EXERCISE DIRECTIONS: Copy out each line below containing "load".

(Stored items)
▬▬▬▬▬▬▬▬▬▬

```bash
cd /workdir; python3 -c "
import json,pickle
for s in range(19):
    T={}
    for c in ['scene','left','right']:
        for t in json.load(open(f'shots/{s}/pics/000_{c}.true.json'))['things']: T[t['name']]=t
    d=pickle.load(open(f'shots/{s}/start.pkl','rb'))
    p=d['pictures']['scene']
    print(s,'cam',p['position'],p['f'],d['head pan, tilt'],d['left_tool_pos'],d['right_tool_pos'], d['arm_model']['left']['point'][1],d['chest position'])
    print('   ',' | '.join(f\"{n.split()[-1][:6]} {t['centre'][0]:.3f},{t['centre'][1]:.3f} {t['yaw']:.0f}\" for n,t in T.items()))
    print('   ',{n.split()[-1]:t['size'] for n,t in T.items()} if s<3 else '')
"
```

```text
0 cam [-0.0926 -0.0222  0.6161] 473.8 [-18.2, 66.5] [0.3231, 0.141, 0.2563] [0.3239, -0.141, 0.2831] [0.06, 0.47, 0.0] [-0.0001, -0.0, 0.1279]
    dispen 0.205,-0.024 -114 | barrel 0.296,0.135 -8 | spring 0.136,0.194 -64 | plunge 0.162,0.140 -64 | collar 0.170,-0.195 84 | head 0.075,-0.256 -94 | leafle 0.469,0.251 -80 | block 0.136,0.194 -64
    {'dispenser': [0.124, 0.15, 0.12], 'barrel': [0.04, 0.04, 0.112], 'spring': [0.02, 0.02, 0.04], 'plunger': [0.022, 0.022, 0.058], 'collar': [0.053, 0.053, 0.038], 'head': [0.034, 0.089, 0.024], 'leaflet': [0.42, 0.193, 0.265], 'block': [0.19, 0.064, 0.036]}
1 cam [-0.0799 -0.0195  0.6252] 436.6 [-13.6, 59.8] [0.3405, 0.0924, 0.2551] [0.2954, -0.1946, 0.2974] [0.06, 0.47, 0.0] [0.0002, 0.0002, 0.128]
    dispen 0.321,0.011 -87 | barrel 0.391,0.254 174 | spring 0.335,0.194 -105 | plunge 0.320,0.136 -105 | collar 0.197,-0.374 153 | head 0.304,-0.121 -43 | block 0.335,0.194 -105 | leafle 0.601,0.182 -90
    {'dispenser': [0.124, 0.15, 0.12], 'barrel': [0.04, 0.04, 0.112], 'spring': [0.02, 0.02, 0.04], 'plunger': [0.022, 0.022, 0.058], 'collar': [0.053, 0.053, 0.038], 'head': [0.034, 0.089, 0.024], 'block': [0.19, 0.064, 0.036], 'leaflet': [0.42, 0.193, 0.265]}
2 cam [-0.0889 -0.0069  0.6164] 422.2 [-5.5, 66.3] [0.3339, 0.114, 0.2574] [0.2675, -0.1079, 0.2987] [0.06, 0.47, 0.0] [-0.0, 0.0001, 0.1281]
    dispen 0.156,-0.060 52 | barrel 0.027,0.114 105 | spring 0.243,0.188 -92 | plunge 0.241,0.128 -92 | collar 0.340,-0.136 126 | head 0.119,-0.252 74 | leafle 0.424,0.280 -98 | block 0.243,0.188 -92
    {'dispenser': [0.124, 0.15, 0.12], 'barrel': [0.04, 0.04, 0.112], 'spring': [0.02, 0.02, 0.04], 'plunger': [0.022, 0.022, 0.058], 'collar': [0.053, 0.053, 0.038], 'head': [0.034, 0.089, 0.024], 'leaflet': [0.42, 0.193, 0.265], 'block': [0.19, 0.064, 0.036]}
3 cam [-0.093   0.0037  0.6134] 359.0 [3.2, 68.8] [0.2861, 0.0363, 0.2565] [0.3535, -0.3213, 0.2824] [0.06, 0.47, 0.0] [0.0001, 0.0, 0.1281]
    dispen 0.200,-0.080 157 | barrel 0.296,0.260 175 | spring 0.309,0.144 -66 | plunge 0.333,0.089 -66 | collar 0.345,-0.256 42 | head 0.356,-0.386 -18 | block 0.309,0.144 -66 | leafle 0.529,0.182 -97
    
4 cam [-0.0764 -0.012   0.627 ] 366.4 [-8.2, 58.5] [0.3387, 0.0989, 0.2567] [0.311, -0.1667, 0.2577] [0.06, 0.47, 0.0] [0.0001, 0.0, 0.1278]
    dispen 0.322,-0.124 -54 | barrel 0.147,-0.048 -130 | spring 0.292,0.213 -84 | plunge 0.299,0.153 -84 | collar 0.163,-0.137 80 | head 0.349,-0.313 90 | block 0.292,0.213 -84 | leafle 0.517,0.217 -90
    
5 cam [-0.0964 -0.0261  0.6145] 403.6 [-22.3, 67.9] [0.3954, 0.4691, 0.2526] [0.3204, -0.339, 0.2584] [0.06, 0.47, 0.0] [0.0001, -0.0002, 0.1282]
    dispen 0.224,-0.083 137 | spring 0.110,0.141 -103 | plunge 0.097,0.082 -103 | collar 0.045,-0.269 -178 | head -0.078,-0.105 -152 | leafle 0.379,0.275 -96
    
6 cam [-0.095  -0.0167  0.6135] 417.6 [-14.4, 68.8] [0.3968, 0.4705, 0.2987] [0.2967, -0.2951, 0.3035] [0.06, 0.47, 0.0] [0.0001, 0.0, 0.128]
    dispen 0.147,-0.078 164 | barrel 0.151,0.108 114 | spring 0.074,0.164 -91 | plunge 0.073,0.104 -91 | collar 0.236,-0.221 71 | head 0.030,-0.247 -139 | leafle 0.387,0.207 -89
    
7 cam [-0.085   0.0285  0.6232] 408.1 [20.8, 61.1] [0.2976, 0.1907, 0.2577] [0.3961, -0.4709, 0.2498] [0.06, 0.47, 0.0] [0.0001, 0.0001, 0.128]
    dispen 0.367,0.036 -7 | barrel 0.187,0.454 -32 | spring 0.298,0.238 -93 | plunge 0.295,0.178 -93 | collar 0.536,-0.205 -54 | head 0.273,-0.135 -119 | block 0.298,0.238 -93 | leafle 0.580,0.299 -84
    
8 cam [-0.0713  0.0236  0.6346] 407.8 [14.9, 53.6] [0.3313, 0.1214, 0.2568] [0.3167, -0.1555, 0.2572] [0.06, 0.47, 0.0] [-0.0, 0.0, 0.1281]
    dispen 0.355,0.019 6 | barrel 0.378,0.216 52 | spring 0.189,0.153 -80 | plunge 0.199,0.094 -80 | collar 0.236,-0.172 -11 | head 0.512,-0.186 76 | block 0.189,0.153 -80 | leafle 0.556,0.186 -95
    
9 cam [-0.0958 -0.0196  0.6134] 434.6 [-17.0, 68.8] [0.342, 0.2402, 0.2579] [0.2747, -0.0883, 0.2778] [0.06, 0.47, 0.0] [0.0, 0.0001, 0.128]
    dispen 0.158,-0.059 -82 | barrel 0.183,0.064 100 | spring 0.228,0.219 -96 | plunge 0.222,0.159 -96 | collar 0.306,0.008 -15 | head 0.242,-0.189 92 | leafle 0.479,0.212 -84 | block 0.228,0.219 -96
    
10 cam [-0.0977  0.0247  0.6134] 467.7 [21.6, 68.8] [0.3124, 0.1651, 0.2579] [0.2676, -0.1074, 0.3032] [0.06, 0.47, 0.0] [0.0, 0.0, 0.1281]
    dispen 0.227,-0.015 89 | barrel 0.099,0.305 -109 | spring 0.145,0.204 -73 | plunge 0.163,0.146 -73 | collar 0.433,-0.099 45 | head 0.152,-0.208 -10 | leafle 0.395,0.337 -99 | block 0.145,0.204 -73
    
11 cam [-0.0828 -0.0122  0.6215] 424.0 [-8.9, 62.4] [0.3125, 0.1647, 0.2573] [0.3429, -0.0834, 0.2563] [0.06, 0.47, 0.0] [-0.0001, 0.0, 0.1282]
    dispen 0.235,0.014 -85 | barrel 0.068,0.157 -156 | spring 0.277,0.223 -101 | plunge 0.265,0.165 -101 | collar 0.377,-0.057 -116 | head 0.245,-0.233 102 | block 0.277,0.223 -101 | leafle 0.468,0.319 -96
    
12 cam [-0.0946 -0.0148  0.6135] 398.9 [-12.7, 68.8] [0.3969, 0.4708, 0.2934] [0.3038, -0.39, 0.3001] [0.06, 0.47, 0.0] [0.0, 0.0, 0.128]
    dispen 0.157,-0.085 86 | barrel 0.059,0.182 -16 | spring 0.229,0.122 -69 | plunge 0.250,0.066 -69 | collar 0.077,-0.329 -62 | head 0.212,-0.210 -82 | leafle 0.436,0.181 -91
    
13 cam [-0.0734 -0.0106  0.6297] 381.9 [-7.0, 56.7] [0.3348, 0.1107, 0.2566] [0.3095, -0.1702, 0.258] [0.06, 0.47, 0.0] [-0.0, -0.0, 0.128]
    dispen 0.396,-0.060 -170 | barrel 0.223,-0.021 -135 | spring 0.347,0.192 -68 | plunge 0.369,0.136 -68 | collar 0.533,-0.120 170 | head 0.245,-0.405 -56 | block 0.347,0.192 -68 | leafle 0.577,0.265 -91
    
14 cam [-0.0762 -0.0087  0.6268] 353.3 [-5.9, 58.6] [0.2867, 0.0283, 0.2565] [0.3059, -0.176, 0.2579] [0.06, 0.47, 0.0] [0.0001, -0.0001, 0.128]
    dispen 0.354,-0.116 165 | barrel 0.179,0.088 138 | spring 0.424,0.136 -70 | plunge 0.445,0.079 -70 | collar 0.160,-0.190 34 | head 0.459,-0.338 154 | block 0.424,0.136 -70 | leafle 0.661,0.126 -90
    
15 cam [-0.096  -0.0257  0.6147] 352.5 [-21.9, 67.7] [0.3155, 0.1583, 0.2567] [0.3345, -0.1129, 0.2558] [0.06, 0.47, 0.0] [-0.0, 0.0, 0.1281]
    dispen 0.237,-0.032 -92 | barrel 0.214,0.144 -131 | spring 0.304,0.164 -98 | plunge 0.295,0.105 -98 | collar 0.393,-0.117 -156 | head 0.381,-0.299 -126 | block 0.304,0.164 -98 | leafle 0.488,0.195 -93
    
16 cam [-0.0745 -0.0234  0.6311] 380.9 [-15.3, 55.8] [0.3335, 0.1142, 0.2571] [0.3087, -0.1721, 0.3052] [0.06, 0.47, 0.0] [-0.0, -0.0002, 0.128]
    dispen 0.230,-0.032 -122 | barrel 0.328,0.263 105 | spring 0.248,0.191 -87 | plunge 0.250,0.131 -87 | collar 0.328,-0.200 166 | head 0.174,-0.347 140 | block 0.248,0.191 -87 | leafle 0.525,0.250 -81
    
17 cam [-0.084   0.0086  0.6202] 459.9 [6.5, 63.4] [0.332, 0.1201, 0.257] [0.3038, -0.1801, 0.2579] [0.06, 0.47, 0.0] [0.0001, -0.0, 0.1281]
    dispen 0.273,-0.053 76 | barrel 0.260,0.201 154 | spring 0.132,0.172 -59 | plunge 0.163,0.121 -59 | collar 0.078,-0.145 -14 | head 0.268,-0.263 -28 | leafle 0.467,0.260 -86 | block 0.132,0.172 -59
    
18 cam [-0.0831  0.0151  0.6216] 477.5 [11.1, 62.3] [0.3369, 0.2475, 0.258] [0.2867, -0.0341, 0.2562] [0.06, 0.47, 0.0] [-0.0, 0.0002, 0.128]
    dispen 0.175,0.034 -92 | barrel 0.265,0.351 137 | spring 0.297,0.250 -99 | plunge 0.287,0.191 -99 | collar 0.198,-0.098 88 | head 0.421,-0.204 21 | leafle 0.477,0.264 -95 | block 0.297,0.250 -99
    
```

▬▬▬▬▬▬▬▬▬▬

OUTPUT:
        for t in json.load(open(f'shots/{s}/pics/000_{c}.true.json'))['things']: T[t['name']]=t
    d=pickle.load(open(f'shots/{s}/start.pkl','rb'))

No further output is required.